Cependant c'est précisément cette fatalité à laquelle Kaiji est soumis durant la deuxième saison qui le ramène à sa situation de départ. Cette situation où il sentait la fatalité mener sa vie, cette fatalité qui l'avait emprisonné dans sa vie de faux voyou. Sauf qu'il l'a vaincue, il a vaincu ses propres démons à travers la chance et la malchance. Au travers de l'appât du gain, des jeux d'argent et de l'aléatoire, l'animé Kaiji délivre un message très fort. Le héros a subit un parcours terrifiant, mortel par instant, de quoi rendre fou n'importe quel individu lisant actuellement ces lignes. Et son parcours ne lui a apporté que malheurs sur malheurs, sacrifices sur sacrifices, concessions sur concessions jusqu'à devenir moins qu'une vermine aux yeux de qui accepteraient de lui accorder la moindre attention. Mais en en ressortant grandi, on comprends qu'il faut sans cesse se battre, que si notre volonté est juste et indéfectible, on pourra se prendre mille et un coups, mortels ou destructeurs, le résultat à l'arrivée sera peut-être risible pour les autres, mais pour vous, c'est ce que vous avez subit qui est risible comparé à ce que vous y avez gagné. En somme, si c'est un détail pour vous, jouer du piano debout peut vouloir dire beaucoup chez d'autres.
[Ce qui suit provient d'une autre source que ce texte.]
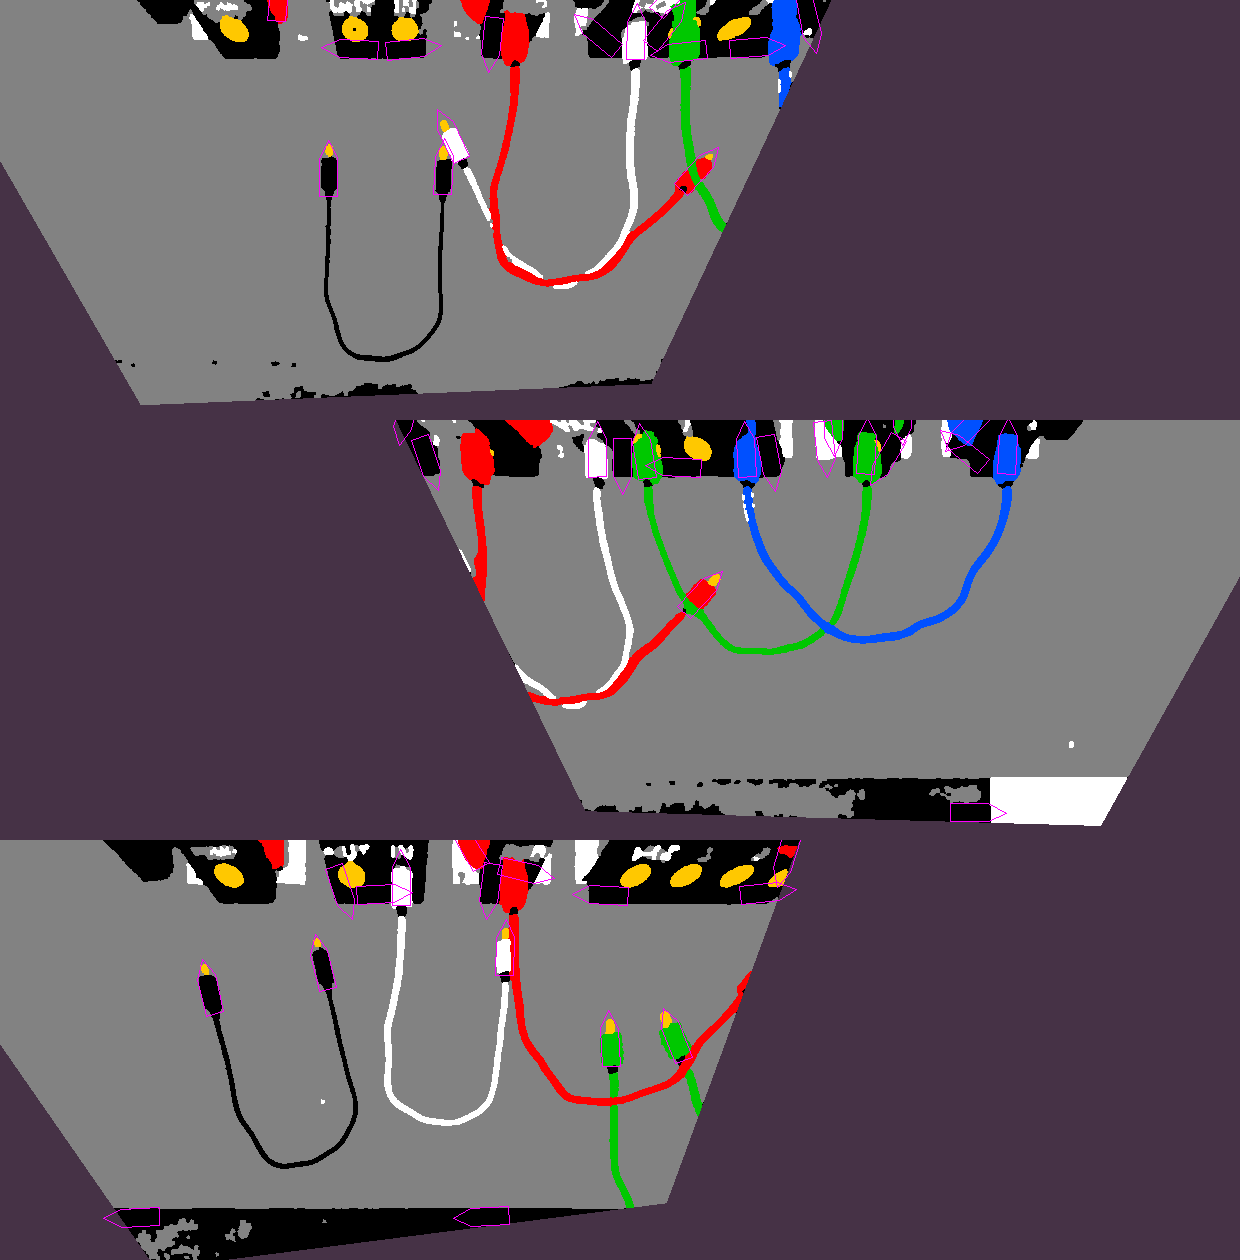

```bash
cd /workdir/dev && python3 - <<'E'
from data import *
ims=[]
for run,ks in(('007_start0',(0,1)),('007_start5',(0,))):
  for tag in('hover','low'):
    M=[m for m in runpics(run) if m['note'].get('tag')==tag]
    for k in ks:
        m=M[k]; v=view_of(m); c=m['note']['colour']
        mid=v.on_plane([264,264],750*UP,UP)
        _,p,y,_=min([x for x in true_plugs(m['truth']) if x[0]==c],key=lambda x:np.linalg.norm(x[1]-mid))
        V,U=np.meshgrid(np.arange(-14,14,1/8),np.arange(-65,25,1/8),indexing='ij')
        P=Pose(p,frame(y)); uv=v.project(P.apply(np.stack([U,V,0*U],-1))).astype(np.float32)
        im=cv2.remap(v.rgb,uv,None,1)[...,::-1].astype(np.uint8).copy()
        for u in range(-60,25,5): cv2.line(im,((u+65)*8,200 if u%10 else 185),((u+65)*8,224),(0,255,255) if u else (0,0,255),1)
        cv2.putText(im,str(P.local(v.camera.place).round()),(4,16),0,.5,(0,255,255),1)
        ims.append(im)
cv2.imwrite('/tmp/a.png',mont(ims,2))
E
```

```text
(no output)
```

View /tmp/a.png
La morale principale semble abstraite et digne de n'importe quel shonen de première zone. Cependant cette fin permet également d'y voir une seconde morale beaucoup plus discutable, inattendue et bien plus discrète. Celle, en sommes, de l'effet papillon. Il apparaît d'ailleurs légèrement dommage que les personnages qui concluent l'histoire avec Kaiji soient tous uniquement tirés de la saison 2 et aucun de la saison 1. On passe notre vie à essayer de faire les bons choix, et pour quels résultats ? On trime en essayant de saisir des opportunités, on tente quotidiennement d'améliorer le train-train de notre vie. On essaie de ne pas succomber à nos pêcher et de conserver une ligne de vie droite car le karma nous rattrapera sans cesse. Et si vous faisiez volontairement les mauvais choix dans un but noble ? Sans jamais qu'on s'en aperçoive, c'est la véritable morale de cet animé. Tirer sur la corde, toujours et encore, jusqu'à ce qu'elle casse, car c'est seulement lorsqu'elle casse que vous en connaissez la résistance et donc les conséquences. Vous pouvez faire des choix pour influencer un futur proche, mais vous ne savez pas quel impact il aura sur le long terme. La conclusion de l'anime montre que le parcours du héros ne promettait à aucun moment de se terminer ainsi, en agissant comme il l'a fait, avec une inconscience notoire. Kaiji prouve pour autant que les choses que l'on fait n'apportent pas les résultats que l'on pourrait penser et qu'il faut des fois accepter des risques démesurés pour dissiper le gros nuages sombre derrière la brume qui nous fait face.